基因和戰爭是災難,交出去的北極星,也是災難。

井渺也是災難。

他背叛了理想和宣誓,他成為了臨智最初認為的人,別人家裏金貴的Omega。

美麗、高貴、脆弱。和他曾經的戰友井渺,沒有一點關系。

而今天,他看著這張熟悉的面孔走進第四政務大樓,就排在他前面四個人,在第三層面試。

臨智進去的時候,井渺剛出來,他的展示資料還在光屏上沒有完全退出。

面試官在他的學術成就上重重的標記了一個紅色五角星。

那裏寫著“Polaris新定理構想零號文件”。

臨智拽緊了自己的面試資料,幾乎要暈厥過去。

“我們竟然能同時面試到兩個北極星最初構想的數學家,真的非常榮幸,感謝您為人民與世界作出的努力。”面試官很高興地和他握手,“您可以回去等消息了。”

臨智強撐著和他們禮貌再見,跌跌撞撞地走出來。

你憑什麽加入天府澤?

背叛過信念的人,憑什麽?

你不配提到北極星。

你背叛了它。

井渺在他面前,一字一頓:“不認識你,不要糾纏我。”

五年,臨智以為他已經很平靜了,也釋懷了。

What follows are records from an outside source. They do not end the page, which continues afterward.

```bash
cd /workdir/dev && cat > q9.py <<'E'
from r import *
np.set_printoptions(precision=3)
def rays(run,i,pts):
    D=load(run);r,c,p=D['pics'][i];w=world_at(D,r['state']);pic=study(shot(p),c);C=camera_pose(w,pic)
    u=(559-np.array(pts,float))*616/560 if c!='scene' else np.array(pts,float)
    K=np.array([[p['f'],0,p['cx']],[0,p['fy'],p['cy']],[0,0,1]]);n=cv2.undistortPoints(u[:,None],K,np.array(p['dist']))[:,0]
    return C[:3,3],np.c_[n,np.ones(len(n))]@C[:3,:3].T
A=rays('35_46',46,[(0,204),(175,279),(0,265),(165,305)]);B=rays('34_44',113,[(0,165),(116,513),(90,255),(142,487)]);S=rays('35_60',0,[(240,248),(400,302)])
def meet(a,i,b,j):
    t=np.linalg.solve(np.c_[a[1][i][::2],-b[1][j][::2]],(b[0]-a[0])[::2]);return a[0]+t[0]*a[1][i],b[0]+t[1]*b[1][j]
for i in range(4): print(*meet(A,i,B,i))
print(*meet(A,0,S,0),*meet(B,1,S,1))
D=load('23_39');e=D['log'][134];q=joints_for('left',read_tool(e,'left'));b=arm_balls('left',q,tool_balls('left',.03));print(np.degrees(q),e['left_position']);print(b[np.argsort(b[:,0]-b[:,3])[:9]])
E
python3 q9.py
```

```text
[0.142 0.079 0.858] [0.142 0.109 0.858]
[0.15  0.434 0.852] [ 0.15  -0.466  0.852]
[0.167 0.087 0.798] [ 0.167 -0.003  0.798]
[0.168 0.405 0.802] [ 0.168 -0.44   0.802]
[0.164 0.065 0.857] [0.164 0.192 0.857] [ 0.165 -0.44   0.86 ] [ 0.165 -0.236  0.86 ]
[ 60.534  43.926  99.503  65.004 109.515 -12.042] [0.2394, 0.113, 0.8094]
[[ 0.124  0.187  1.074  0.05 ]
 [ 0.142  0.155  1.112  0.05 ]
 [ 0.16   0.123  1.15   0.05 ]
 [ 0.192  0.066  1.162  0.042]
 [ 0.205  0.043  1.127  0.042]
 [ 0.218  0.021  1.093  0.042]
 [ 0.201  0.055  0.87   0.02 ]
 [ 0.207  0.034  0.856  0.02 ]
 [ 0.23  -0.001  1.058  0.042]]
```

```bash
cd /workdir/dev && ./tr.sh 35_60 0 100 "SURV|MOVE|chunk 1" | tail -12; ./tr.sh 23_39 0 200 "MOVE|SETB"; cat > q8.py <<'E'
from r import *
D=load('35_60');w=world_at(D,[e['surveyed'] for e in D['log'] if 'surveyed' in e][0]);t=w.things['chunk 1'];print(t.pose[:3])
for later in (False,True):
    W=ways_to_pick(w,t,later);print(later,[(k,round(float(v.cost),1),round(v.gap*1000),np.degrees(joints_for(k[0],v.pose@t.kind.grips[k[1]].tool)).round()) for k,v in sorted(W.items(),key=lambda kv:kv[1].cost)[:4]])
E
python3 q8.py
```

而現在井渺讓這些痛苦清晰地呈現在他面前,殘忍地告訴他:“我不認識你,我忘記了。”

臨智死死地看了他很久,然後驟然松懈。他的目光移到席斯言身上,Alpha臉上是讓人心生懼意的冷淡神情,他忽然笑起來:“您不要這麽看著我。我恨他,但不會對他怎麽樣,如果可以,我不想再見他,希望您的Omega落選,因為他真的不配。”

臨智轉身離開,背影挺直,孤獨而堅持,一步一步從不曾停下。

席斯言面色松下來。

井渺定定地站著,他感覺到一股鉆心的寒意從頭到腳,那個男人越走越遠,井渺卻仍舊被冰冷包裹著。

“渺渺。”席斯言有些慌張地捧著井渺蒼白的臉,“渺渺看著我。”

他順著席斯言的鼻梁看到眼睛,越過他額前的碎發看到他身後的一座高樓。

“這就是電力塔嗎?”井渺緩緩擡手,指著那棟渾身閃著電流光,即使在白天也格外明顯的大樓,“是北極星的目的地嗎?”

席斯言轉頭看過去,然後點了點頭:“是,”他手足無措地安慰小孩,“我們渺渺進了天府澤以後,可以繼續研究北極星定理的,可以的。”

那個被他、被那個未曾謀面的孩子奪走的井渺。

席斯言一定會想辦法,找回來。

他把井渺緊緊抱進懷裏:“對不起,對不起。”

——

我親愛的孩子。

爸爸想要告訴你兩件很了不起的事。

你的父親是一個偉大的科學家,他的能力就像太陽一樣,會照到每一個人。

你的爸爸也是一個很了不起的準數學家。

請原諒我這麽自吹自擂。

但是我一定會,為我的孩子,為所有的孩子,點亮第七顆星星。

這樣的話,在你每個睜眼能看到的白天夜晚,都會發現世界如此敞亮。

為什麽不是月亮呢?

因為星星匯聚在一起,比月亮,更亮。